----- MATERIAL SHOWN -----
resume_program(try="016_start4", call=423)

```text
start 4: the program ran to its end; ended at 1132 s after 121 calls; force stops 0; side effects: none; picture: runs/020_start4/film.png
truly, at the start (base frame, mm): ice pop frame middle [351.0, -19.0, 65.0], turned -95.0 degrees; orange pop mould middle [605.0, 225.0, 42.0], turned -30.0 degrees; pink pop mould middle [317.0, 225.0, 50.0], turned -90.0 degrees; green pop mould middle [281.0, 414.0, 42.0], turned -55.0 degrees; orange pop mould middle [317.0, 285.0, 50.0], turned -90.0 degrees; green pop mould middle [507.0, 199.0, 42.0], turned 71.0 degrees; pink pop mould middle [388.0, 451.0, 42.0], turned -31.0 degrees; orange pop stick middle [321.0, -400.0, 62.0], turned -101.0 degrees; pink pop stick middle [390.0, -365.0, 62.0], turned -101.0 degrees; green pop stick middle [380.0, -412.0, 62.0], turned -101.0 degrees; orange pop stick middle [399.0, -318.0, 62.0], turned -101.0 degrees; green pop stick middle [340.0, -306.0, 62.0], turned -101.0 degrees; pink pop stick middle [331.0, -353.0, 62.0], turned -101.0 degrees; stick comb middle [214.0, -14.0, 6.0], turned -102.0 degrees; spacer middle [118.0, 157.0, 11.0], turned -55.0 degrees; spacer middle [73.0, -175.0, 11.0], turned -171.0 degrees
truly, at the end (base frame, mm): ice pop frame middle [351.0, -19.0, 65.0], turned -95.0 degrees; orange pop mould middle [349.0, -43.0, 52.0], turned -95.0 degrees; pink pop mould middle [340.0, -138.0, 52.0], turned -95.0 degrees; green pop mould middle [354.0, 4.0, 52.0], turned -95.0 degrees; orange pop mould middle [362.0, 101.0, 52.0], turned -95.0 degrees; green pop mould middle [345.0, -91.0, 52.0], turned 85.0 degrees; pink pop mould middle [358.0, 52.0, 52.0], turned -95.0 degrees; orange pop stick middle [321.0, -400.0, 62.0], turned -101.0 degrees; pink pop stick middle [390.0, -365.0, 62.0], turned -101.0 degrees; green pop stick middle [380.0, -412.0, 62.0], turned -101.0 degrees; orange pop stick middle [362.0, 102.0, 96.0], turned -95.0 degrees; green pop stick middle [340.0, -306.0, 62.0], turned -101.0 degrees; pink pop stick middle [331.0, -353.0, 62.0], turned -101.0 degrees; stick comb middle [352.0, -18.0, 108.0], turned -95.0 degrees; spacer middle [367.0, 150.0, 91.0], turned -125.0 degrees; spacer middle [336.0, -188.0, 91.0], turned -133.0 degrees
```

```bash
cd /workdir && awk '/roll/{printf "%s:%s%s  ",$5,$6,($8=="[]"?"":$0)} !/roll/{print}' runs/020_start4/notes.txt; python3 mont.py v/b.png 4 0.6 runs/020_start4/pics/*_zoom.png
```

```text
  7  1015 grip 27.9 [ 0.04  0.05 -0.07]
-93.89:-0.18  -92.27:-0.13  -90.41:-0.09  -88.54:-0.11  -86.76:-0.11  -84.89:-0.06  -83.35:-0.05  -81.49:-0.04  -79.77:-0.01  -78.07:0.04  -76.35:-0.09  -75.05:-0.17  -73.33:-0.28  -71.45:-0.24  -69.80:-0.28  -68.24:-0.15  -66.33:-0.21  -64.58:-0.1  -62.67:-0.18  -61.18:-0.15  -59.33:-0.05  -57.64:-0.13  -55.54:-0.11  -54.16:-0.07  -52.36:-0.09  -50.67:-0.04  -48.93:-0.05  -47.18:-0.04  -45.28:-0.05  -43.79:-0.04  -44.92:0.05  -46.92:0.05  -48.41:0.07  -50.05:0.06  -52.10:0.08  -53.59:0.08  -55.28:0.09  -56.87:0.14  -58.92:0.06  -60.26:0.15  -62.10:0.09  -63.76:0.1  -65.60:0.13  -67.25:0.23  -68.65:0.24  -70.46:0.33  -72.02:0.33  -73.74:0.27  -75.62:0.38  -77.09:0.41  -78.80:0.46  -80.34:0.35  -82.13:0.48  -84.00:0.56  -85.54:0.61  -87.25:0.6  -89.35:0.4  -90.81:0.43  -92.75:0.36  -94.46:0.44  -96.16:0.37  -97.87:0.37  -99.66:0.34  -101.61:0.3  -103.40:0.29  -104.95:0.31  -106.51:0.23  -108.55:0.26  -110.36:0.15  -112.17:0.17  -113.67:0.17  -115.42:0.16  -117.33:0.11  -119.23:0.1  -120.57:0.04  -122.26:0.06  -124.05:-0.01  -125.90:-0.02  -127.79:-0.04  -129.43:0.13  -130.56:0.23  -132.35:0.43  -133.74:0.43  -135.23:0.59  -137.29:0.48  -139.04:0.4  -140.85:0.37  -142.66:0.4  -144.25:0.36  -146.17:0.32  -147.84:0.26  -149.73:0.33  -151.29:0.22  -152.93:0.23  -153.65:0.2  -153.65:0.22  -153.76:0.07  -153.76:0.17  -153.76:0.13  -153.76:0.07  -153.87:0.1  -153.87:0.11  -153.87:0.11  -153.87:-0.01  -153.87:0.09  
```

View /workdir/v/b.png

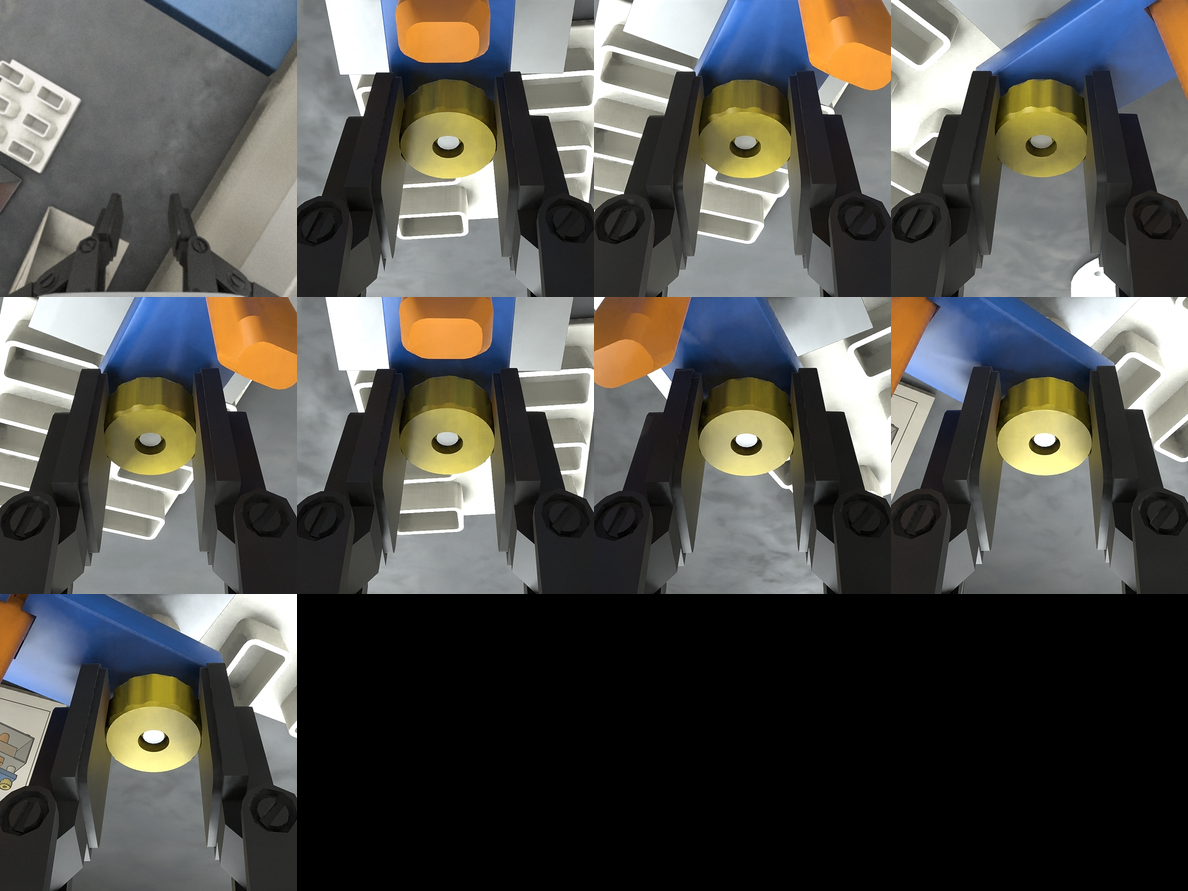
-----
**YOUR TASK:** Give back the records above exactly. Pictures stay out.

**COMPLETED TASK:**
resume_program(try="016_start4", call=423)

```text
start 4: the program ran to its end; ended at 1132 s after 121 calls; force stops 0; side effects: none; picture: runs/020_start4/film.png
truly, at the start (base frame, mm): ice pop frame middle [351.0, -19.0, 65.0], turned -95.0 degrees; orange pop mould middle [605.0, 225.0, 42.0], turned -30.0 degrees; pink pop mould middle [317.0, 225.0, 50.0], turned -90.0 degrees; green pop mould middle [281.0, 414.0, 42.0], turned -55.0 degrees; orange pop mould middle [317.0, 285.0, 50.0], turned -90.0 degrees; green pop mould middle [507.0, 199.0, 42.0], turned 71.0 degrees; pink pop mould middle [388.0, 451.0, 42.0], turned -31.0 degrees; orange pop stick middle [321.0, -400.0, 62.0], turned -101.0 degrees; pink pop stick middle [390.0, -365.0, 62.0], turned -101.0 degrees; green pop stick middle [380.0, -412.0, 62.0], turned -101.0 degrees; orange pop stick middle [399.0, -318.0, 62.0], turned -101.0 degrees; green pop stick middle [340.0, -306.0, 62.0], turned -101.0 degrees; pink pop stick middle [331.0, -353.0, 62.0], turned -101.0 degrees; stick comb middle [214.0, -14.0, 6.0], turned -102.0 degrees; spacer middle [118.0, 157.0, 11.0], turned -55.0 degrees; spacer middle [73.0, -175.0, 11.0], turned -171.0 degrees
truly, at the end (base frame, mm): ice pop frame middle [351.0, -19.0, 65.0], turned -95.0 degrees; orange pop mould middle [349.0, -43.0, 52.0], turned -95.0 degrees; pink pop mould middle [340.0, -138.0, 52.0], turned -95.0 degrees; green pop mould middle [354.0, 4.0, 52.0], turned -95.0 degrees; orange pop mould middle [362.0, 101.0, 52.0], turned -95.0 degrees; green pop mould middle [345.0, -91.0, 52.0], turned 85.0 degrees; pink pop mould middle [358.0, 52.0, 52.0], turned -95.0 degrees; orange pop stick middle [321.0, -400.0, 62.0], turned -101.0 degrees; pink pop stick middle [390.0, -365.0, 62.0], turned -101.0 degrees; green pop stick middle [380.0, -412.0, 62.0], turned -101.0 degrees; orange pop stick middle [362.0, 102.0, 96.0], turned -95.0 degrees; green pop stick middle [340.0, -306.0, 62.0], turned -101.0 degrees; pink pop stick middle [331.0, -353.0, 62.0], turned -101.0 degrees; stick comb middle [352.0, -18.0, 108.0], turned -95.0 degrees; spacer middle [367.0, 150.0, 91.0], turned -125.0 degrees; spacer middle [336.0, -188.0, 91.0], turned -133.0 degrees
```

```bash
cd /workdir && awk '/roll/{printf "%s:%s%s  ",$5,$6,($8=="[]"?"":$0)} !/roll/{print}' runs/020_start4/notes.txt; python3 mont.py v/b.png 4 0.6 runs/020_start4/pics/*_zoom.png
```

```text
  7  1015 grip 27.9 [ 0.04  0.05 -0.07]
-93.89:-0.18  -92.27:-0.13  -90.41:-0.09  -88.54:-0.11  -86.76:-0.11  -84.89:-0.06  -83.35:-0.05  -81.49:-0.04  -79.77:-0.01  -78.07:0.04  -76.35:-0.09  -75.05:-0.17  -73.33:-0.28  -71.45:-0.24  -69.80:-0.28  -68.24:-0.15  -66.33:-0.21  -64.58:-0.1  -62.67:-0.18  -61.18:-0.15  -59.33:-0.05  -57.64:-0.13  -55.54:-0.11  -54.16:-0.07  -52.36:-0.09  -50.67:-0.04  -48.93:-0.05  -47.18:-0.04  -45.28:-0.05  -43.79:-0.04  -44.92:0.05  -46.92:0.05  -48.41:0.07  -50.05:0.06  -52.10:0.08  -53.59:0.08  -55.28:0.09  -56.87:0.14  -58.92:0.06  -60.26:0.15  -62.10:0.09  -63.76:0.1  -65.60:0.13  -67.25:0.23  -68.65:0.24  -70.46:0.33  -72.02:0.33  -73.74:0.27  -75.62:0.38  -77.09:0.41  -78.80:0.46  -80.34:0.35  -82.13:0.48  -84.00:0.56  -85.54:0.61  -87.25:0.6  -89.35:0.4  -90.81:0.43  -92.75:0.36  -94.46:0.44  -96.16:0.37  -97.87:0.37  -99.66:0.34  -101.61:0.3  -103.40:0.29  -104.95:0.31  -106.51:0.23  -108.55:0.26  -110.36:0.15  -112.17:0.17  -113.67:0.17  -115.42:0.16  -117.33:0.11  -119.23:0.1  -120.57:0.04  -122.26:0.06  -124.05:-0.01  -125.90:-0.02  -127.79:-0.04  -129.43:0.13  -130.56:0.23  -132.35:0.43  -133.74:0.43  -135.23:0.59  -137.29:0.48  -139.04:0.4  -140.85:0.37  -142.66:0.4  -144.25:0.36  -146.17:0.32  -147.84:0.26  -149.73:0.33  -151.29:0.22  -152.93:0.23  -153.65:0.2  -153.65:0.22  -153.76:0.07  -153.76:0.17  -153.76:0.13  -153.76:0.07  -153.87:0.1  -153.87:0.11  -153.87:0.11  -153.87:-0.01  -153.87:0.09  
```

View /workdir/v/b.png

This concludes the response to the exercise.